Concerns about off-target binding associations to MAO-B or MAO-A have prompted [18F]flortaucipir PET studies in non-human primates to elucidate potential binding to MAOs [18, 49]. We do not find the data in these studies to be consistent with specific in vivo binding and retention of flortaucipir to MAOs or specific displacement of flortaucipir binding by known MAO inhibitors in any brain region. Drake et al. [18] acknowledged that in their study, flortaucipir distributed non-specifically in the NHP brain; the washout curves for hippocampus, cerebellum, thalamus, basal ganglia, and cortex appear indistinguishable from each other (as shown in Drake et al. [18] Supplemental Information, Fig. S5). This pattern of distribution is in contrast to reported MAO-B ligands such as [11C]deprenyl-d2 [50] and [18F]FSL25.1188 [51], which demonstrated high signal in both thalamus and basal ganglia, and reduced retention in the cerebellum or MAO-A ligands such as [11C]harmine [52], which demonstrate higher activity in areas such as the thalamus and putamen relative to the cerebellum. In these three studies [50–52], activity in areas of high MAO expression such as thalamus and basal ganglia is significantly higher (1.5- to 2-fold) than in cerebellum, an area of low MAO expression [53], whereas a similar pattern is not observed in the study by Drake et al. In the non-human primate study by Hostetler et al. [49], a lack of regional differentiation for flortaucipir is also observed; however, in that study, evaluation of off-target MAO binding via blocking studies using specific inhibitors was not performed. A decreased distribution volume under self-blocking conditions is observed and is proposed to be evidence of off-target binding; however, the study does not identify possible causes, such as binding to MAOs. As a whole, these [18F]flortaucipir PET studies probing potential off-target binding to MAOs have not convincingly demonstrated an association in vivo, prompting the current study.

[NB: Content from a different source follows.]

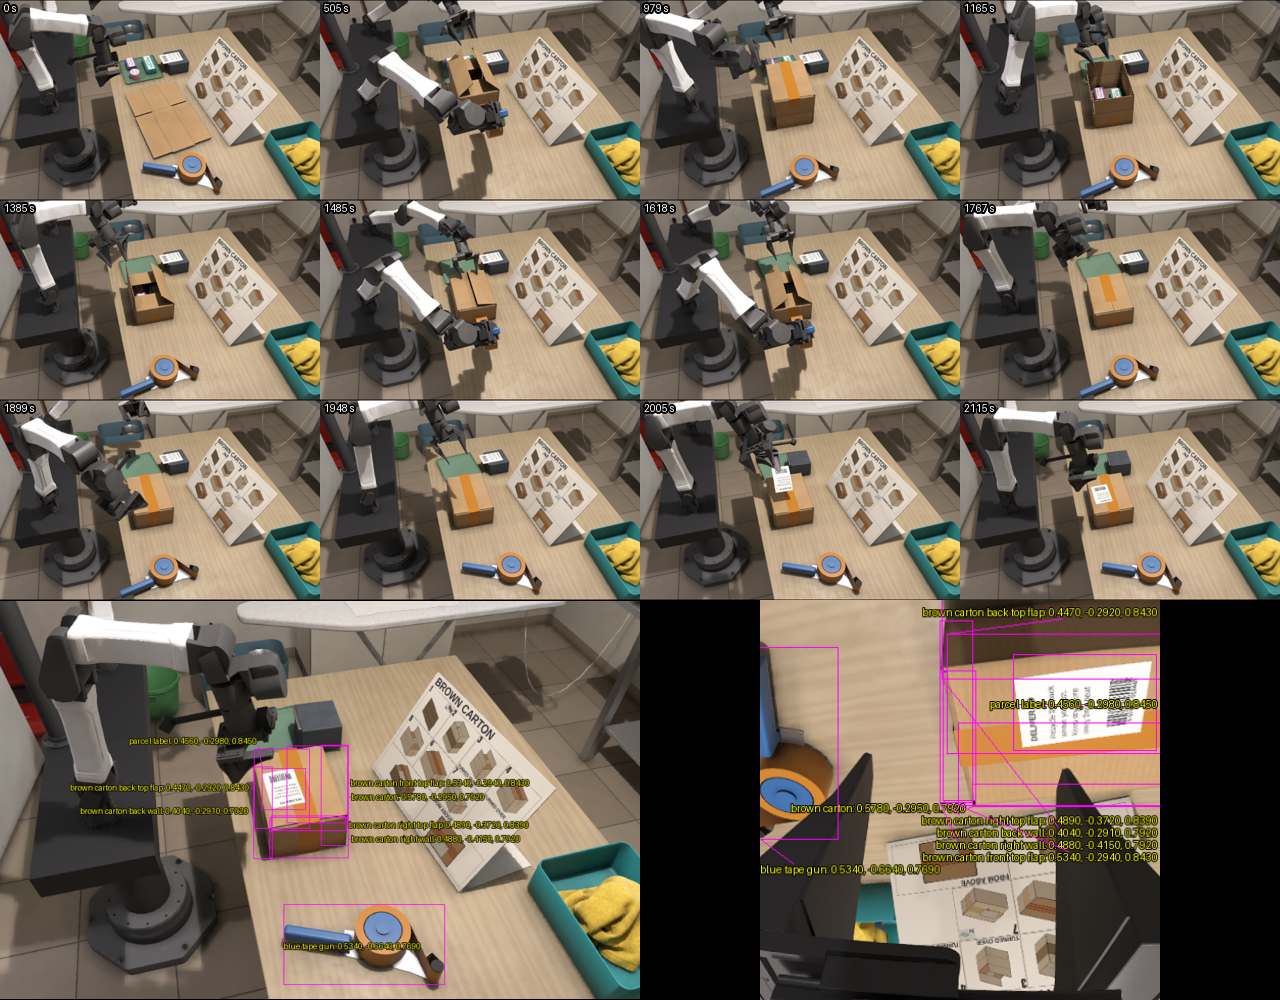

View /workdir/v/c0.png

In PET imaging studies using normal rodents, [18F]flortaucipir binding to MAO-B could not be evaluated due to low levels of MAO-B expression. In autoradiography studies of normal human brain tissue using mild aqueous wash conditions, there was minimal displacement of [18F]flortaucipir by MAO-B ligands (IC50 > 10μM). In saturation binding experiments, whereas [18F]THK5351 bound to a preparation of human MAO-B in microsomes with a Kd of 37 nM, no significant binding of [18F]flortaucipir to MAO-B observed; there was no difference in binding of [18F]flortaucipir to MAO-B microsomes than to control microsomes devoid of MAO-B or to MAO-B microsomes in the presence of 10 μM of the MAO-B inhibitor deprenyl. In another competition binding assay, flortaucipir only weakly inhibited the binding of safinamide to MAO-B with an IC50 of 1.3 µM. Under the same assay conditions, MAO-A inhibitors clorgyline and fluoroethyl-harmol inhibited with IC50 results of 3.3 µM and > 10 µM, respectively, whereas the MAO-B inhibitor deprenyl inhibited with an IC50 of 66 nM. Taken altogether, these data indicate that [18F]flortaucipir does not bind significantly to MAO-B, and any weak interaction would not be expected to impact the interpretation of [18F]flortaucipir PET images in humans.
The results from our saturation binding experiments disagree with results published by Vermeiren et al. [20]. Although we also observe a 2.0 nM Kd for [18F]flortaucipir binding to recombinant human MAO-A, we found no evidence of significant binding to MAO-B. Vermeiren et al. used excess non-radioactive flortaucipir to define non-specific binding [20], whereas we chose control microsomes devoid of recombinant MAO-B. We found that using excess flortaucipir to define NSB in filtration binding assays reduced [18F]flortaucipir non-specific binding below that of the control microsomes and produced an artifactual specific binding curve in buffer only (without any MAO or PHF). Under similar conditions as Vermeiren et al. (Supplemental Information, Fig. S2), the observed signal represents background binding of [18F]flortaucipir to the filter; this is then reduced by adding excess non-radioactive flortaucipir. Based on these results, we believe that the previously reported Kd by Vermeiren et al. may also be artifactual.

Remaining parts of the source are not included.